= Pandora Christie =

British radio presenter

Pandora Christie (born 1982), also known as Pandora, is a British radio presenter. She is the current host of Heart Radio's mid-morning show.

== Background ==
Christie grew up in South London. Christie's mother suffered from alcoholism and died in front of Christie from a heart attack when Christie was nine years old. Christie has said that her memories of her life before she was nine years old are snapshots; she says that she can remember visits by social services' staff relating to both her, and her sister, being temporarily taken into care. She remembers being aged either five or six when her family were evicted and became homeless. She stated in 2018 that she had stayed close to a family who fostered her in her teen years and whose care and support she found particularly helpful.

== Career ==
Christie originally wanted to become a professional actor, and played the character of Jessica in the 2001 film Beginner's Luck. Early in her career in radio, Christie was a member of staff promoting Heart 106.2, before she worked at the community radio station Westside Radio; while at Heart, she handed out leaflets promoting the station and was involved in organising events promoting Heart. She was then given a role by Choice FM, a radio station in London playing Black music. She initially presented overnights on Choice FM, before presenting during the day on the station. Her daytime show was between midday and 4 pm. She was then offered a presenting role at Capital FM. She remained at Capital FM for 4 and a half years, presenting nationally. She maintained a personal lifestyle and beauty blog while at Capital.

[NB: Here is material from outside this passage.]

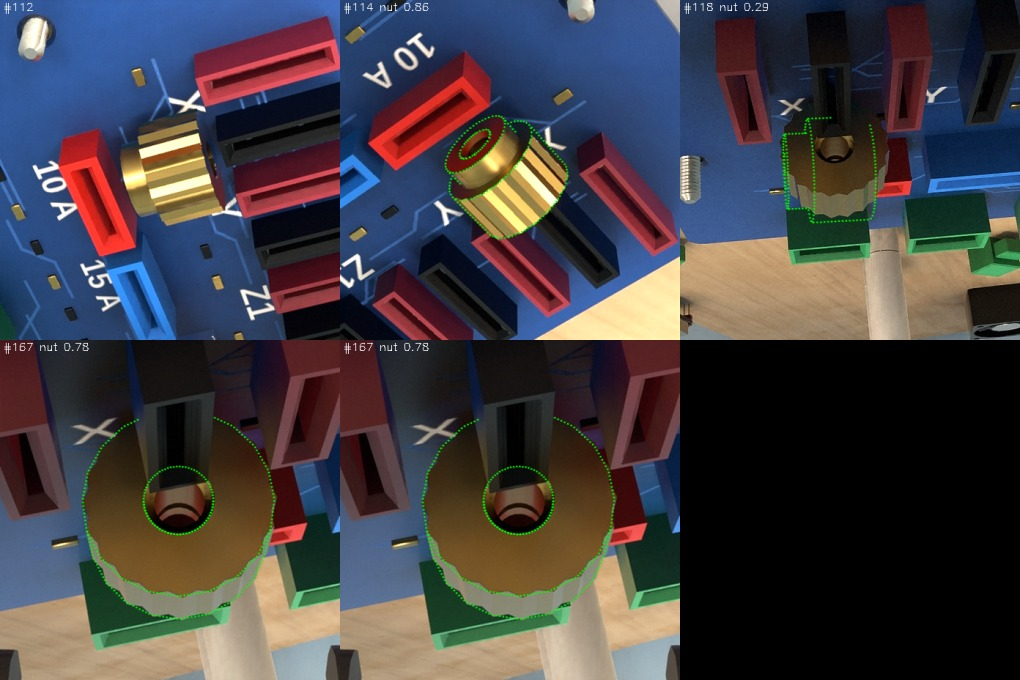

Christie left Capital for Kiss FM in early 2017, presenting on the station and its spinoff, Kisstory, for 18 months before being replaced by Neev, who she herself had originally replaced. During her time at Kiss, Christie also presented her own show on the television channel 4Music, "Hit Afternoons With Pandora".

As of 2019, Christie was presenting on the QLive app game from News UK, in addition to her other activities within the media.

In April 2019, it was announced that Christie was joining Heart Radio to present a weekday show between 9am and 1pm, the first hour of which would not be broadcast on local Heart stations apart from Heart London; it was also announced that she would present Club Classics on Saturday evenings on Heart.

Christie now no longer presents between 9am and 10am on any Heart station; her show runs from 10am to 1pm on weekdays. She continues to present Heart's Club Classics on Saturday evenings nationally. Club Classics is also simulcast on Heart Dance. According to Alta Loma MGMT, her weekly audience on Heart was 4.6 million as of November 2024.

In 2022, Christie starred in a single West End theatre performance of the musical & Juliet. She played a number of roles in the performance. In 2024, Christie appeared as a contestant on Pointless Celebrities. In addition to her other media activities, Christie currently plays DJ sets at various events.

Christie is an ambassador for the Care Leavers Covenant and an ambassador for the Fostering Network. She has also been involved, in encouragement of people to foster, with the National Fostering Group.

== Personal life ==
As of 2022, Christie lived in Fulham, West London; she spoke about her love for Fulham in an interview with the London Evening Standard.

Christie's charity work includes organising a fundraiser which raised more than $5,000 for dogs in the Maldives.